Friday, May 6, 2016

From Slobbering to Wobbling to Baby Steps.

He slobbered all over what was going to be our holiday dinner table. Gross!!!!

But as gross as it was, how could you NOT cheer for little Kayden? He was learning to use his arms and legs as he wobbled across the table. The whole family sat and watched him struggle to make progress, his mother urging him to come to her. He kept trying.

It was obvious to all of us that soon he would be crawling. Once he could crawl, he could take baby steps and then nothing would hold him back!

Holding little Kayden on Thanksgiving Day, 2015.
Kayden is my great, great nephew and I think he is the most loved little boy on this planet. 

I am 50 years older than him, but I relate to his struggles. I've been slobbering and drooling over my dreams and wobbling 'across the table' in front of my family for years. They have clapped and cheered for me, thank God!   

I drooled over the possibility of doing my first recording.

Recording my first CD project, "Under The Big Blue Sky".
After I wobbled to the studio I struggled to accept the sound of my voice playing back to me from the recording equipment. (It takes a long time to get used to hearing yourself in a studio.)

Learning the whole process of recording with David Levy at Legacy Lab.
I crawled on to the stage after my first CD was finished and presented it to the world.

My first CD release concert: "Under The Big Blue Sky".
Please clap and cheer for me, I thought. Some day, I want to be able to stand on my own two feet and walk.

Fortunately, they clapped and cheered. And I kept crawling toward my dream.

I drooled over the idea of doing a Portraits of White concert with an orchestra and grand piano and I crawled ever so clumsily toward the conductor asking him to help me. I crawled all the way through the first year of planning, discovering what it really takes to do what I had just slobbered over.

I learned that it's easier to just sit and drool.

I crawled on to the stage a little more confidently than the early years and wouldn't you know, people still clapped and cheered as I crawled 'across the table' again.

Portraits of White 2014.
After the first Portraits of White concert, I finally took my first big baby step. Something shifted inside of me and I became even more focused on slobbering over my dreams. Time to suck it up and start walking, I said to myself.

"The journey of a thousand miles begins with one step." Lao Tzu


I started drooling over another dream a couple of years ago and it went like this:

  • Michael Hyatt's "This Is Your Life" podcast promoted the SCORRE Conference with Ken Davis and I drooled over going to it.
  • A link to another podcast appeared in my 'in box' one day and I began listening to the Dynamic Communicators Podcast with Ken Davis and I started drooling even more over the SCORRE Conference.
  • This week I stopped slobbering and attended the conference. 
  • I wobbled up to the podium and gave my first speech in front of my coach (and 7 others) and fell flat on my face. I went to my room defeated, but determined.
  • I stuck with it all week and had to speak 2 more times. (I thought I would die.) But they all clapped and cheered as I continued to wobble 'across the table' in front of everyone. I took my second baby step and everyone cheered some more. Fortunately, I was not alone in the nursery room.
  • The icing on the cake? Meeting Ken Davis himself and learning from him all week after hours of listening to him on the podcast and drooling over attending some day.
Meeting Ken Davis, after winning a whole pack of his resources by tweeting!
(Maybe there really is something to twitter after all.)

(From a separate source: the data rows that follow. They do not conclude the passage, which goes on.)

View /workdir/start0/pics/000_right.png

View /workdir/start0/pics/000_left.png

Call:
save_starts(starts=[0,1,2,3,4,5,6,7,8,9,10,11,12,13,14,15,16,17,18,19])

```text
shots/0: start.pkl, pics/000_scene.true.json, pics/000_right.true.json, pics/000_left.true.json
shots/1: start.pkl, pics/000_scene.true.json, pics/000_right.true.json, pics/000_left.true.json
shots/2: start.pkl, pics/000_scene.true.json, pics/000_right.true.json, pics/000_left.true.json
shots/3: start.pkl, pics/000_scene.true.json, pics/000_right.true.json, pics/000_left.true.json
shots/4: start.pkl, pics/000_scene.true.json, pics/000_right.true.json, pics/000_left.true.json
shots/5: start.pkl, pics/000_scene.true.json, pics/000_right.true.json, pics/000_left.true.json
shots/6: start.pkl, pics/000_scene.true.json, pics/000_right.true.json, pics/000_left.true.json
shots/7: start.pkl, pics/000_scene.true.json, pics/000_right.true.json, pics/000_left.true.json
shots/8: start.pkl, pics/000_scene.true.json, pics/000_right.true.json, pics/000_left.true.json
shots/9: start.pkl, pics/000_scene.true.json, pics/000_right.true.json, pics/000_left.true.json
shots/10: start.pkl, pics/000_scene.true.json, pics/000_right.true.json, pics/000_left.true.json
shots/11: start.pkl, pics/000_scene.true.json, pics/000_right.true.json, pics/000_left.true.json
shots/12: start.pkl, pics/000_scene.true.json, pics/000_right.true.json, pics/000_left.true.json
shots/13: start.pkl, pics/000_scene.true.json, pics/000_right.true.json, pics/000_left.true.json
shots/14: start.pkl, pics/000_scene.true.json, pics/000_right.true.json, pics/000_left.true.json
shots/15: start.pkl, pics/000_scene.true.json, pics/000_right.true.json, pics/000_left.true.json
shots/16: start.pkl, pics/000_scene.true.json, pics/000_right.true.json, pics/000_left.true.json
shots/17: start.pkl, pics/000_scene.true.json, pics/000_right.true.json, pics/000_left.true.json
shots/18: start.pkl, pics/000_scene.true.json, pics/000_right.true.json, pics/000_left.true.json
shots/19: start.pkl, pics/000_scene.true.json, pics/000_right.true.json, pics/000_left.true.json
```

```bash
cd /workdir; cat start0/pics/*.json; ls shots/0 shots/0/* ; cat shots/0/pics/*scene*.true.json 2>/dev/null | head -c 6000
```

If you are ever going to pursue your dreams, you must realize it's a lifelong process and from my experience, it starts with 3 questions:

1.) What makes you drool?

2.) What makes you so determined that you're willing to look like a fool, wobbling after it?

3.) When you start to get a taste of your dream, can you be content with baby steps?

One day you'll wake up and realize you are well on your way to your dream. So don't be afraid to slobber, wobble and take baby steps!

Look at little Kayden go now!!!
(Thanks Derek and Brittany Albert for letting me use pictures of Kayden.)